Repeat-selling psychology

Repeat-selling psychology

Jacquelyn Thomas et al. 'Recapturing Lost Customers' (2004). A bit wordy article about important things but might be interesting. Some researchers believe that's how a scientific article should look like. Although they forget about elegance and simplicity.

Findings:

'Customer winback is the process of firms’ revitalizing relationships with customers who have defected. ... Research has shown that a firm has a 60% to 70% chance of successfully repeat-selling to an “active” customer, a 20% to 40% chance of successfully repeat-selling to a lost customer, and only a 5% to 20% chance of successfully closing the sale on a brand new customer (Griffin and Lowenstein 2001). These statistics suggest that a key opportunity for firms to increase or maintain a customer base is the mining and evaluation of the firm’s database of defected customers. Stauss and Friege (1999) make this argument even more convincing in a case study in which they find that the net return on investment from a new customer obtained from an external list is 23% compared with a 214% return on investment from the reinstatement of a customer who has defected.' (p. 31)

'Some firms engage in extensive efforts to recapture defected customers or to reactivate lapsed customers. For example, during the long-distance telephone wars, one segment of customers frequently switched providers. Some customers switched to benefit from the introductory offer of a competing provider, whereas others simply wanted to solicit a better offer from the original provider (Marple and Zimmerman 1999). To recapture lost customers, telecommunications firms engaged in aggressive “come-back” campaigns. When the original provider approached customers to come back, they typically presented them with offers that were better than the original offer. Thus, the consumer usually benefited.' (p. 32)

'In practice, the favored approach is to offer restarts lower prices for the same product. To stimulate purchase activity, Amazon offers lapsed customers discounts on their next purchases. Similarly, HoneyBaked, the ham company, offers a $10 gift certificate to reactivate customers (Schmid 1998), and Self Care, a health care products marketer, offers discounts of up to 25% to customers who have not ordered from the company in 18 to 24 months (Kiley 1996).' (p. 32) 'Stauss and Friege present a conceptual framework for customer winback that entails regain analysis (i.e., determining which customers have defected and why), regain actions (i.e., engaging in dialogue with the customer to determine the appropriate regain offer), and regain controls (i.e., the profit/ loss analysis of the regain actions).' (p. 32)

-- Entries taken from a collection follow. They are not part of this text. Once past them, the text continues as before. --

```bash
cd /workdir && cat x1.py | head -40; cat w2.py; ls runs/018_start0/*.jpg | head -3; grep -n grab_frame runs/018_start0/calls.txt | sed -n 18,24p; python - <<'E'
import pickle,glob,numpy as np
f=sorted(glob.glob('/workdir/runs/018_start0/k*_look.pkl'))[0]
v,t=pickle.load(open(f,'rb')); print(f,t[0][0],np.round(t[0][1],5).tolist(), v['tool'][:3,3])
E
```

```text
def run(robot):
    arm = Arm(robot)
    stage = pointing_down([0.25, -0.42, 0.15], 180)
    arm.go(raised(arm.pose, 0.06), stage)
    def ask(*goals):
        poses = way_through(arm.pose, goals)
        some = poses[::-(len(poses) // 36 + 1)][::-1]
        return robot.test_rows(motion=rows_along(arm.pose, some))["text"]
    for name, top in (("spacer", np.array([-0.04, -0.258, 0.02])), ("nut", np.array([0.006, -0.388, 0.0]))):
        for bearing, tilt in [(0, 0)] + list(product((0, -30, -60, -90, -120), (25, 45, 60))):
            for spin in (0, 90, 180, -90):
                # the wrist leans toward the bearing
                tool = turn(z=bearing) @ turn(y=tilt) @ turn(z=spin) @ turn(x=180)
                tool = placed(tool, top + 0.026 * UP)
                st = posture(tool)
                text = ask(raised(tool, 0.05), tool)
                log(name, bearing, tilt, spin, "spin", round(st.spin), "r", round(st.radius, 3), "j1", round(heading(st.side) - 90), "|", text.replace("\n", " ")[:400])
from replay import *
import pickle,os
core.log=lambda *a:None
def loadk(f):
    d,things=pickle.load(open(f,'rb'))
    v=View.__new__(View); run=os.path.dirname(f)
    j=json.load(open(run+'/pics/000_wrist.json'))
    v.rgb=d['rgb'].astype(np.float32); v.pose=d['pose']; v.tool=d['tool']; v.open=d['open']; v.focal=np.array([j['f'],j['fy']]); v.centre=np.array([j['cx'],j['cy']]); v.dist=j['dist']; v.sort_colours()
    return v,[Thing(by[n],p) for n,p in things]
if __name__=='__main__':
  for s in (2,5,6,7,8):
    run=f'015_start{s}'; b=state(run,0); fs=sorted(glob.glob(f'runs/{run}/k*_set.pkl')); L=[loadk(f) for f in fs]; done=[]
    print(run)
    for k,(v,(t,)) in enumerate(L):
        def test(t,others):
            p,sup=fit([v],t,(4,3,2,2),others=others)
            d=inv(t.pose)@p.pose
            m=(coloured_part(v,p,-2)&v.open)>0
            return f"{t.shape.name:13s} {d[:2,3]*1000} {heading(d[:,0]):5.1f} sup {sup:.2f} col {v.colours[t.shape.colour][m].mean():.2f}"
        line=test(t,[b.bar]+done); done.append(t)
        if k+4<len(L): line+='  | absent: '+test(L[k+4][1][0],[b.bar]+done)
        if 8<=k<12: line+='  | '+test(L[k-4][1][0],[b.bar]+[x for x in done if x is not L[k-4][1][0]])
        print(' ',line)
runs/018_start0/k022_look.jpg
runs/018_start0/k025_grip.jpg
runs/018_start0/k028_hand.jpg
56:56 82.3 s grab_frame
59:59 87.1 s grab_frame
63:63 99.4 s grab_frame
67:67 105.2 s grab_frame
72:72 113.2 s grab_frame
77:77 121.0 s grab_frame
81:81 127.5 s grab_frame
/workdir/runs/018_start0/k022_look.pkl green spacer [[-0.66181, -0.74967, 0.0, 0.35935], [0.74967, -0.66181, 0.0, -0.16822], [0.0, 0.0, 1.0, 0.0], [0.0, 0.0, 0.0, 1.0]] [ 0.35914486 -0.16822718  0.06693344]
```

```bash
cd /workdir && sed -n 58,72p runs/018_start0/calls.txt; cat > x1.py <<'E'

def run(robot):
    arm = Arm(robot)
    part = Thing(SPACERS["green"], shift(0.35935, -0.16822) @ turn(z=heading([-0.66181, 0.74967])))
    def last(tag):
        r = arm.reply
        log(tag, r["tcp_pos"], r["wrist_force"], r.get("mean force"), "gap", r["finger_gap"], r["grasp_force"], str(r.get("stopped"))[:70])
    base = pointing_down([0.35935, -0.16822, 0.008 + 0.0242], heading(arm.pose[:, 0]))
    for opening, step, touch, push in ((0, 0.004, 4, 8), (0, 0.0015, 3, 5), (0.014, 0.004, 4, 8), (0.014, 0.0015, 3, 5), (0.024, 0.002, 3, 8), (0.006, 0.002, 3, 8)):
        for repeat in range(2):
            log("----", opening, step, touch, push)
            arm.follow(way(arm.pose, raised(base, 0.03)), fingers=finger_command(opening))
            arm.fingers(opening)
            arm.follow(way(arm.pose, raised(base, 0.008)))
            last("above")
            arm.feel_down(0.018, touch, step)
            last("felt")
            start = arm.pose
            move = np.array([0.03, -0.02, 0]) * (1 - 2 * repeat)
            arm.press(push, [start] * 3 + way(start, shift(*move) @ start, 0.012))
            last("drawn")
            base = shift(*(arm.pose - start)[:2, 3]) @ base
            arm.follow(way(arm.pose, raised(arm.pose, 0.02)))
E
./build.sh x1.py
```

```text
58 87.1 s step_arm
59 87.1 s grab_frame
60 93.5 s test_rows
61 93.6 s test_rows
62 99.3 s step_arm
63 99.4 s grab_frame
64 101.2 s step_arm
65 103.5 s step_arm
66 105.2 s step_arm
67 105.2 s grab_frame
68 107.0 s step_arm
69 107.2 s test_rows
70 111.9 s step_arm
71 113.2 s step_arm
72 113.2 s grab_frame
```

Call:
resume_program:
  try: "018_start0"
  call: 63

'Griffin and Lowenstein (2001) introduce a general outline for winning back lost customers. Citing best practices from industry, they highlight the importance of highly trained winback teams and customer information systems. However, counter to the mantra of “zero defections,” they assert that not all customers should be won back.' (p. 33)

'Bolton, Kannan, and Bramlett (2000) find that a price gain (i.e., a decrease in price) has a significant impact on repatronage, but a price loss (i.e., a price increase) does not. This finding is consistent with that of Krishnamurthi, Mazumdar, and Raj (1992), who show that for customers who switch often among consumer packaged goods brands, price gains have a larger impact on brand choice than do price losses.' (p. 33)

'Previous researchers have asserted that loyal customers are willing to pay higher prices (Reichheld and Sasser 1990). Reinartz and Kumar (2000) test this assertion empirically. Using a median split, they segment customers into long- versus short-life customers and then examine the mean price paid by the two segments. They determine that long-life customers actually pay a lower mean price than do short-life customers.' (p. 33)

'A popular approach for making targeting decisions in direct marketing firms is recency, frequency, and monetary value analysis. Although weaknesses in this approach have been identified, a widely held belief among direct marketers is that customers who have bought most recently and more often and have the highest monetary value are more likely to respond favorably to subsequent offers (Hughes 1996). This belief is consistent with other research findings. For example, Schmittlein and Peterson (1994) find that in a brokerage context, customers who make fewer transactions (i.e., purchase less frequently) are most likely to terminate their relationship with the firm. Boulding, Kalra, and Staelin (1999) find that, more generally, consumers’ prior experience with a service affects their subsequent attitudes and assessments of that service.' (p. 33)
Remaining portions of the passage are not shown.